Exploring the application of quantum technologies to fundamental sciences holds the key to fostering innovation for both sides. In high-energy particle collisions, quarks and gluons are produced and immediately form collimated particle sprays known as jets. Accurate jet clustering is crucial as it retains the information of the originating quark or gluon and forms the basis for studying properties of the Higgs boson, which underlies teh mechanism of mass generation for subatomic particles. For the first time, by mapping collision events into graphs--with particles as nodes and their angular separations as edges--we realize jet clustering using the Quantum Approximate Optimization Algorithm (QAOA), a hybrid quantum-classical algorithm for addressing classical combinatorial optimization problems with available quantum resources.
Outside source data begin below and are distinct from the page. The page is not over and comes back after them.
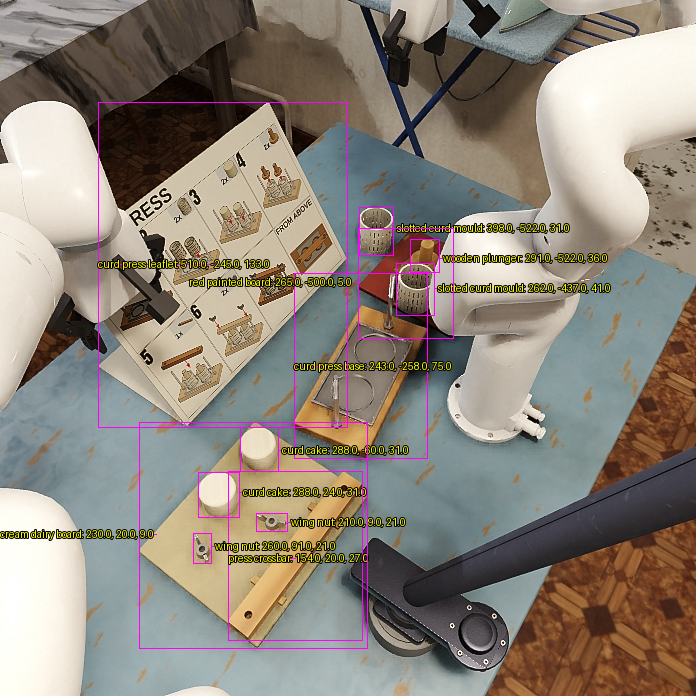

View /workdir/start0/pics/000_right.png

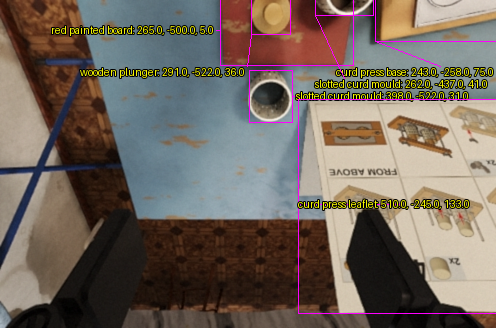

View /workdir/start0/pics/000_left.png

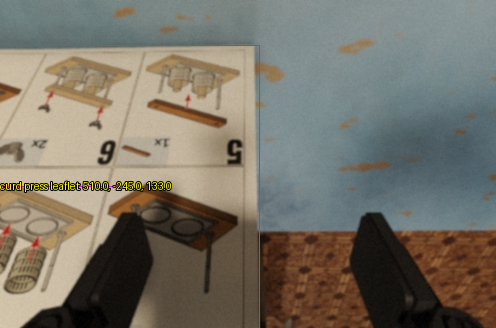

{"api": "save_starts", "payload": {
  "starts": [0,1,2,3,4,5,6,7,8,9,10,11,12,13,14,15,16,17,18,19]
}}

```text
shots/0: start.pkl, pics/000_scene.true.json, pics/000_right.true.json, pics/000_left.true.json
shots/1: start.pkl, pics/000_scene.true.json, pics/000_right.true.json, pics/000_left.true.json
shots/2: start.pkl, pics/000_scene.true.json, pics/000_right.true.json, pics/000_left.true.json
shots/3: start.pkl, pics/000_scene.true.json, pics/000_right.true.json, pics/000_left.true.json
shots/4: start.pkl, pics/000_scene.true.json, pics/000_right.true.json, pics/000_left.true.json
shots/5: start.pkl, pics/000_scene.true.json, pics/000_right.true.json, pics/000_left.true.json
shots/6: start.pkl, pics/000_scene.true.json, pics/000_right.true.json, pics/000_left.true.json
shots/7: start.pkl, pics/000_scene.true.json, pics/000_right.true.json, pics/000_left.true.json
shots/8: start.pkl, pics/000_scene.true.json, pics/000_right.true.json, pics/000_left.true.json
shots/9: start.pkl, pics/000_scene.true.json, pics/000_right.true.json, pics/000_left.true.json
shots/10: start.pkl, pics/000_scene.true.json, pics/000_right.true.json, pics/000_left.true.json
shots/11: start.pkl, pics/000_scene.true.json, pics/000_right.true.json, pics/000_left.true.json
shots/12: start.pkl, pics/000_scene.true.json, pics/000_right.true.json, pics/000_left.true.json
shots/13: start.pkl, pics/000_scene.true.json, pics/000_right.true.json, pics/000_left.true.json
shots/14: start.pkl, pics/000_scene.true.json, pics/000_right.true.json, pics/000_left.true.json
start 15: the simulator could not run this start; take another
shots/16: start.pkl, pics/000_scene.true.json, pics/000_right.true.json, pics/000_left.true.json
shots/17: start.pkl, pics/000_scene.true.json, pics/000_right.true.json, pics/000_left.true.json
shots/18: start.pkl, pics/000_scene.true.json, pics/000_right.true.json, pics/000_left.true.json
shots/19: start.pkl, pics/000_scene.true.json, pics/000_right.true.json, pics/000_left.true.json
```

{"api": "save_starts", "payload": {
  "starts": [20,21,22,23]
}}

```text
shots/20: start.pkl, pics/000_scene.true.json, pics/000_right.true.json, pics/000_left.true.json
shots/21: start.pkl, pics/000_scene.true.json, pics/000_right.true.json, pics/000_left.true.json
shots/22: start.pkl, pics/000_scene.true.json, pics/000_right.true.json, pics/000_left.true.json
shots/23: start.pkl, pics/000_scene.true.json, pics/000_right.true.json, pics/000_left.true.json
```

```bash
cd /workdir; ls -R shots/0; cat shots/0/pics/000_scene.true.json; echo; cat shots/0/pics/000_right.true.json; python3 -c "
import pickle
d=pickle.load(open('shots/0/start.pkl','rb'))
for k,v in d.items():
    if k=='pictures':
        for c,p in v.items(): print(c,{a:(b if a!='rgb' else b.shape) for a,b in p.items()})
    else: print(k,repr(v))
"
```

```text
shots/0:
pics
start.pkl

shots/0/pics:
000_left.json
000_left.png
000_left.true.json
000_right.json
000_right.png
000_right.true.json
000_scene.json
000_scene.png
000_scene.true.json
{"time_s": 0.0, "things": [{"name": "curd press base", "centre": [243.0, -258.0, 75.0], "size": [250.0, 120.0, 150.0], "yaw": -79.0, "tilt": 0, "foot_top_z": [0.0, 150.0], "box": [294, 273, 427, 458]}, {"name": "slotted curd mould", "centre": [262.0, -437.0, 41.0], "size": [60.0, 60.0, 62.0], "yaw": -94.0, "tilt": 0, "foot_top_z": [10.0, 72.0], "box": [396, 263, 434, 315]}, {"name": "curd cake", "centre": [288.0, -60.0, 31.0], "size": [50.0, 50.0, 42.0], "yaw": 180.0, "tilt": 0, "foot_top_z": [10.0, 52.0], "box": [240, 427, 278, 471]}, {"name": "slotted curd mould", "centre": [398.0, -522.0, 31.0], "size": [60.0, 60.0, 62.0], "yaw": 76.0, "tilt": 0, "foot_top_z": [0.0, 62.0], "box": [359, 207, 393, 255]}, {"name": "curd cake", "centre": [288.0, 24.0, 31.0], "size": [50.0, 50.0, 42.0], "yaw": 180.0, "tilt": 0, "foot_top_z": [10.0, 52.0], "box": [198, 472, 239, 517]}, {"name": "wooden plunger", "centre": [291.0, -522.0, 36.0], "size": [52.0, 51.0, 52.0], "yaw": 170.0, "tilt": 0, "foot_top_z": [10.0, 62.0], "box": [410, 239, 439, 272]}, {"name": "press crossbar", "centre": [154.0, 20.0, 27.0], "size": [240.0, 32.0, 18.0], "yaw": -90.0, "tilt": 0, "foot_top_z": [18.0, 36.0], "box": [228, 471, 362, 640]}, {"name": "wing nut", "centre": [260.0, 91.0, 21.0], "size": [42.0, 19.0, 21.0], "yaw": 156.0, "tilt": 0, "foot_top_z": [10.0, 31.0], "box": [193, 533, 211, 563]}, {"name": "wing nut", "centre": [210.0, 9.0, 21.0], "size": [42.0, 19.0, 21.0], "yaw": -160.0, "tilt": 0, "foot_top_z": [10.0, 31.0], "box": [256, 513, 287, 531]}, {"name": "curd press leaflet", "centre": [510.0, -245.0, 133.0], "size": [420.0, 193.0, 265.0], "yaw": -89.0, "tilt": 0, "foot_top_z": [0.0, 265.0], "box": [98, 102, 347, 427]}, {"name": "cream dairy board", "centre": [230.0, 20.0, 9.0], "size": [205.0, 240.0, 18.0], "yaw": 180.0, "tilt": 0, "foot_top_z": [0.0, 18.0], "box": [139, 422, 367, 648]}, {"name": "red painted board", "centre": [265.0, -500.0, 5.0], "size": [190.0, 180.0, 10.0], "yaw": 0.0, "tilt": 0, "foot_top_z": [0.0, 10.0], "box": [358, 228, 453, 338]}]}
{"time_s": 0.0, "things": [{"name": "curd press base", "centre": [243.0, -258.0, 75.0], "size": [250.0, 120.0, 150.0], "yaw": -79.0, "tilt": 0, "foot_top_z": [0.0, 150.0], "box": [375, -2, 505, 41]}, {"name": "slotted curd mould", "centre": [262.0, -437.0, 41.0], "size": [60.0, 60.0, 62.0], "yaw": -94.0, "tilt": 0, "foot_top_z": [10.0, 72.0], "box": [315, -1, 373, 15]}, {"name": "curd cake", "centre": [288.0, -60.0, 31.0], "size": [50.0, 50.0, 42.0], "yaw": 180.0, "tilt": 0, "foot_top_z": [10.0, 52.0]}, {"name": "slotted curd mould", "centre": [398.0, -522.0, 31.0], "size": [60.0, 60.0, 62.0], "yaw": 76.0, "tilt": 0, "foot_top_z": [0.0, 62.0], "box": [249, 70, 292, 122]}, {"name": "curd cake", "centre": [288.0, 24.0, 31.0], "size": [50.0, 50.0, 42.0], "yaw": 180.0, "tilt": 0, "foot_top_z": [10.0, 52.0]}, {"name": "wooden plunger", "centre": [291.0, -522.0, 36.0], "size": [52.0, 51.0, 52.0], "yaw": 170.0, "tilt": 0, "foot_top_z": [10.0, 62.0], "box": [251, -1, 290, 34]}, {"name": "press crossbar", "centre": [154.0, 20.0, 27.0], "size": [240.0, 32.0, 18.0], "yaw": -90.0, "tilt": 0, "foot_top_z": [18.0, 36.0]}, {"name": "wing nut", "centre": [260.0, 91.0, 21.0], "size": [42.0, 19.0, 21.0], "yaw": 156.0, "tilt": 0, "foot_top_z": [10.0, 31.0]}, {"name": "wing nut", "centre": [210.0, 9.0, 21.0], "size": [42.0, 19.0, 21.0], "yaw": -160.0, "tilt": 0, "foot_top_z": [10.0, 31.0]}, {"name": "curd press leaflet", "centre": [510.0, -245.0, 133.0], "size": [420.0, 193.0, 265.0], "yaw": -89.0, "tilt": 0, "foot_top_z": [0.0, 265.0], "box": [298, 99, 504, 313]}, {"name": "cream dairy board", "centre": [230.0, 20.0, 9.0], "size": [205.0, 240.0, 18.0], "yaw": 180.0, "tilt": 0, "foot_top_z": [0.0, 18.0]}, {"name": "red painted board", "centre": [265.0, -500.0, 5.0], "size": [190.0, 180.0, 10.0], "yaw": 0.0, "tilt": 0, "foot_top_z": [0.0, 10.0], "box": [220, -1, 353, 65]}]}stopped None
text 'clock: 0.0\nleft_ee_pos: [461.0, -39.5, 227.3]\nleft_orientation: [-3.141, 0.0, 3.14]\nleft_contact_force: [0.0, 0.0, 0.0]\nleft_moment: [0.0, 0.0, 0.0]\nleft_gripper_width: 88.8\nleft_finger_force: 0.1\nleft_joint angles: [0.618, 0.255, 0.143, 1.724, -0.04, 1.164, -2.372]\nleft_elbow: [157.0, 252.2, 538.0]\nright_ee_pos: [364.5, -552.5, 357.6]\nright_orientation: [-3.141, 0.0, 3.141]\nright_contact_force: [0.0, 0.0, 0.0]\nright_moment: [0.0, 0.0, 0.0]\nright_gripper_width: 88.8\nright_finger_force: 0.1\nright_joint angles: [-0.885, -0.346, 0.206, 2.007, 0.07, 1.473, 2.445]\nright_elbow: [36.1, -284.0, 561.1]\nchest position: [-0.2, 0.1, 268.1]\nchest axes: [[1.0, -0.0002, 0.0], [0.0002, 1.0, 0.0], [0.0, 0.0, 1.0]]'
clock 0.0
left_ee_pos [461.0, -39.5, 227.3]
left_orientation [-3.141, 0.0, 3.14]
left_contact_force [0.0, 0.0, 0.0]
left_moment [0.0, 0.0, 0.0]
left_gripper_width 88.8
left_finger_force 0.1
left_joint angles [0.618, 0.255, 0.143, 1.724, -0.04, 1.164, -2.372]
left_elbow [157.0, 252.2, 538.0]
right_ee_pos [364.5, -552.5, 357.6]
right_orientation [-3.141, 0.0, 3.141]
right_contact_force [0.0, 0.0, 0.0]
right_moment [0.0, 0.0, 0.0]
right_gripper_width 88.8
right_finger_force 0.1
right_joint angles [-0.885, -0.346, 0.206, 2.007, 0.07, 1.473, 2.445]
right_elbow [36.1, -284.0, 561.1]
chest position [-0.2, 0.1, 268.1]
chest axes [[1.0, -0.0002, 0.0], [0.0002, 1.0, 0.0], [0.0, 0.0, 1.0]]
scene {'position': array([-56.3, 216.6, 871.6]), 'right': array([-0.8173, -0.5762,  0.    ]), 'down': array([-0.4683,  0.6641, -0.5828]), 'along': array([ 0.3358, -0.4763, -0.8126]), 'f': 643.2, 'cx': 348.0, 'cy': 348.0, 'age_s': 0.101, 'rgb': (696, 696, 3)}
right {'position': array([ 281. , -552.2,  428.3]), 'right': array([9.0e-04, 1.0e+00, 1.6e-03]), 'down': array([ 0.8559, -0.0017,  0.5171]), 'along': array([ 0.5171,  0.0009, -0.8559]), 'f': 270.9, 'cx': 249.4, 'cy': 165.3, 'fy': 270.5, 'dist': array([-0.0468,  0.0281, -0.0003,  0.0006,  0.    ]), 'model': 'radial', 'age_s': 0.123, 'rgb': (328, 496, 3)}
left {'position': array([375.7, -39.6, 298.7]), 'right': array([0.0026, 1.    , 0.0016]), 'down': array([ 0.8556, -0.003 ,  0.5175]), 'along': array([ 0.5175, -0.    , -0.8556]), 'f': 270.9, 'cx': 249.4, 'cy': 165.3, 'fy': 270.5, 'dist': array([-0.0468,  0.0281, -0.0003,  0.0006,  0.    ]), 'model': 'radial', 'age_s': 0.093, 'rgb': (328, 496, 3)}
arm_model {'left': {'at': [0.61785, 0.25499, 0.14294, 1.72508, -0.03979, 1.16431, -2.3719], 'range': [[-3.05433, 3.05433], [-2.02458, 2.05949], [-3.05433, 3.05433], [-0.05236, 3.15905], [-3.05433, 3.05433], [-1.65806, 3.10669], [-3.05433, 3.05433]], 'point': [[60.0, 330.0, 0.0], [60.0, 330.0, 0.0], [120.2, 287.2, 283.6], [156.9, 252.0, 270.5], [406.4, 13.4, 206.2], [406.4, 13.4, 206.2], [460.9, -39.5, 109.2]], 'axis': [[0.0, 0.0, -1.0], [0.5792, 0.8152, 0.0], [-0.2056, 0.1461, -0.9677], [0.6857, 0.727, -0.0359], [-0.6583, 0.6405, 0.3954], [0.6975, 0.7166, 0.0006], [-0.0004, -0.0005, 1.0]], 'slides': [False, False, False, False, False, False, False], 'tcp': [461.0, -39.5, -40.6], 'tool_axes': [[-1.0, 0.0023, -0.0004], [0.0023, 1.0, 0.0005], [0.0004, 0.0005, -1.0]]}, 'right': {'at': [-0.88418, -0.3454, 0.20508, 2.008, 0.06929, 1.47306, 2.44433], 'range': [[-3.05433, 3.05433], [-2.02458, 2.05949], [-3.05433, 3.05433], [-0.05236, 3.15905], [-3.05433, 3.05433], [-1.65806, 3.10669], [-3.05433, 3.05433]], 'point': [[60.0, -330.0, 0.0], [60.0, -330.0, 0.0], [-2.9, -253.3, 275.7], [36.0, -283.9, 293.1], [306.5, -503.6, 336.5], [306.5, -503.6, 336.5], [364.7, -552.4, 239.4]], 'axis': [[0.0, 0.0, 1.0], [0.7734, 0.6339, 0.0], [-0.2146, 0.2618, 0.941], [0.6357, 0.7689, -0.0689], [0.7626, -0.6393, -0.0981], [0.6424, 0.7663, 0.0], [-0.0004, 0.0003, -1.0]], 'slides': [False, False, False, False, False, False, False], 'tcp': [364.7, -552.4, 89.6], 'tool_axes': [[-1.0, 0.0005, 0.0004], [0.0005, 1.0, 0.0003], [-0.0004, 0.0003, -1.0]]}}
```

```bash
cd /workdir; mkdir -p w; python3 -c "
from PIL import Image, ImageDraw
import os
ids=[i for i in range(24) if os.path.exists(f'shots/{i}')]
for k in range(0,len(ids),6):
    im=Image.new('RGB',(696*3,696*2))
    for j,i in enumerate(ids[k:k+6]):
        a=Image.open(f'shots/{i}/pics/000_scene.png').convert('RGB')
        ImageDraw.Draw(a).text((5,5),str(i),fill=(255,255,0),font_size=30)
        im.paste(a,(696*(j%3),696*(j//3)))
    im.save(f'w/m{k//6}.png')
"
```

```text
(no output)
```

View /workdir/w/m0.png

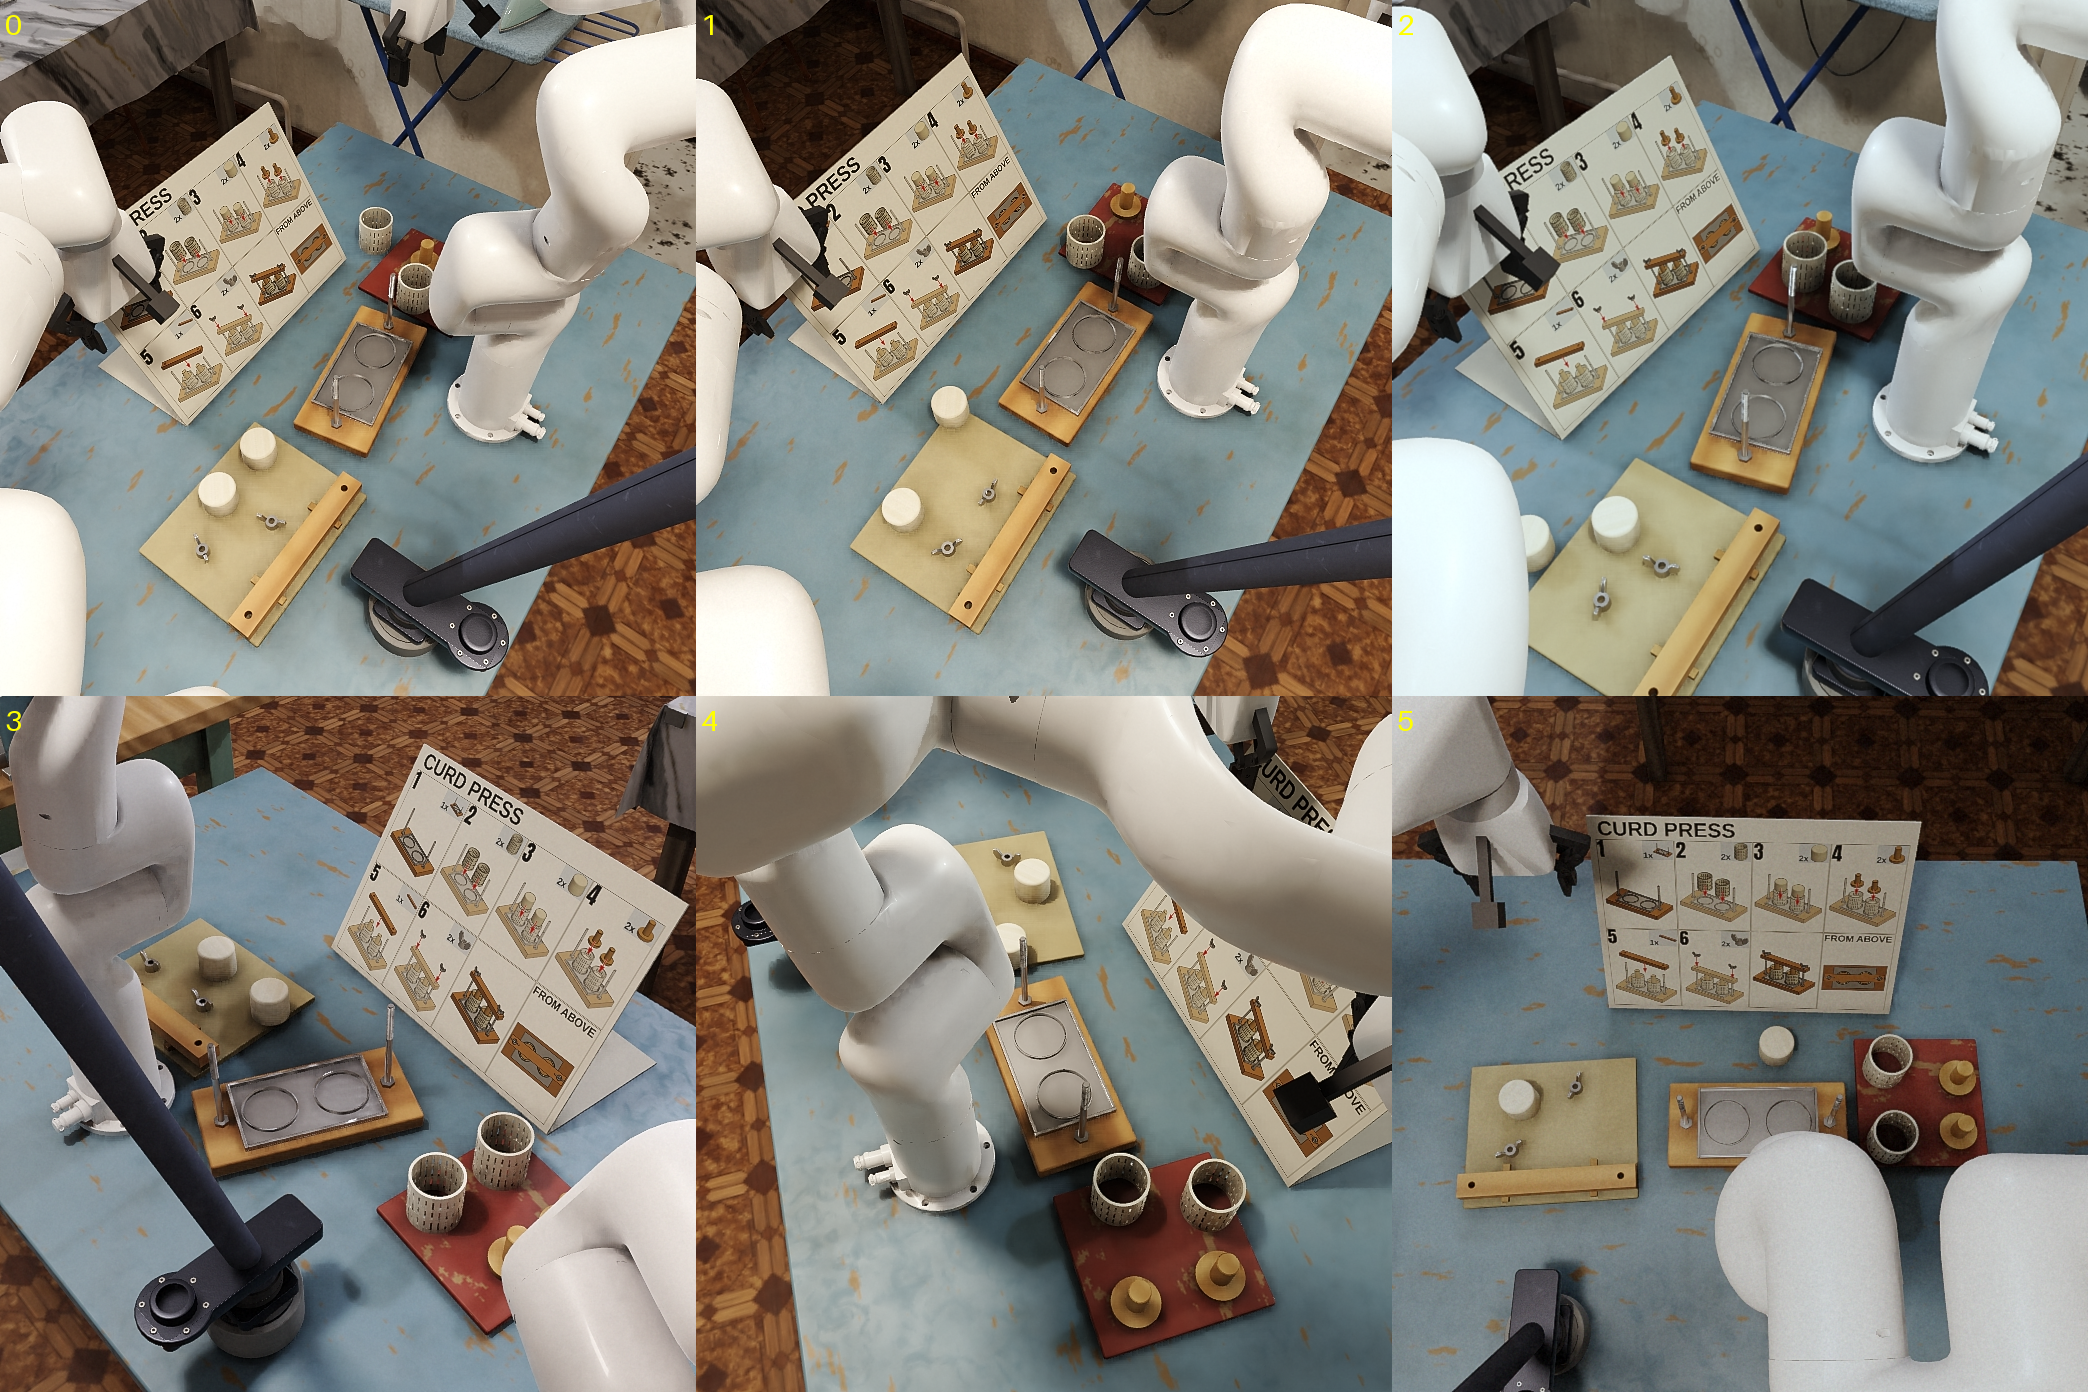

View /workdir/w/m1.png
Our results, derived from 30 qubits on quantum computer simulator and 6 qubits on quantum computer hardware, demonstrate that jet clustering performance with QAOA is comparable with or even better than classical algorithms for a small-sized problem. This study highlights the feasibility of quantum computing to revolutionize jet clustering, bringing the practical application of quantum computing in high-energy physics experiments one step closer.
Paper Structure (3 sections, 1 equation, 2 figures)

This paper contains 3 sections, 1 equation, 2 figures.

Figures (2)

  • Figure 1: A typical physics analysis procedure involving jets in high-energy physics is outlined: Panel (a) CEPCStudyGroup:2018ghi depicts the layout of the Circular Electron-Positron Collider. Electrons and positrons are accelerated in the booster and collide at the Interaction Point (IP) within the detector, illustrated in panel (b) CEPCStudyGroup:2018ghi. Quarks and gluons resulting from these collisions transform into collimated streams of particles known as jets. Panel (c) illustrates an $e^+e^-\to ZH(Z\to \nu\bar{\nu}, H\to s\bar{s})$ event, where the two quarks form two jets. Jets are clustered using an algorithm that groups final-state particles into sets corresponding to individual gluons or quarks. During jet clustering, each event is represented as a graph, as shown in panel (d). The Quantum Approximate Optimization Algorithm (QAOA) can be applied to perform jet clustering, as demonstrated in panel (e). The compiled quantum circuit is shown in panel (f). The information from reconstructed jets can be utilized to achieve related objectives, such as the $H\to s\bar{s}$ measurement shown in panel (g) PhysRevLett.132.221802.
  • Figure 2: Panels (a), (b), and (c) show the jet clustering performance for 4000 events with 30 particles. (a) The jet clustering performance with k set to 6 and QAOA depths of 1, 3, and 5. (b) The performance with QAOA depth set to 3 and k set to 2, 4, 6, 7, and 8. (c) Comparison of the QAOA (with depth = 5 and k = 7), the $e^+e^-k_t$ algorithm, and the k-Means algorithm. (d) Compiled quantum circuit for performing QAOA-based jet clustering on a 6-particle event, based on the Baihua quantum hardware. The circuit has 34 CNOT gates, 27 single-qubit gates, and a depth of 27. (e) Jet clustering performance for 1217 6-particle events with the QAOA (with depth = 1 and k = 2) run on a quantum computer and a quantum simulator, and with the classical algorithms.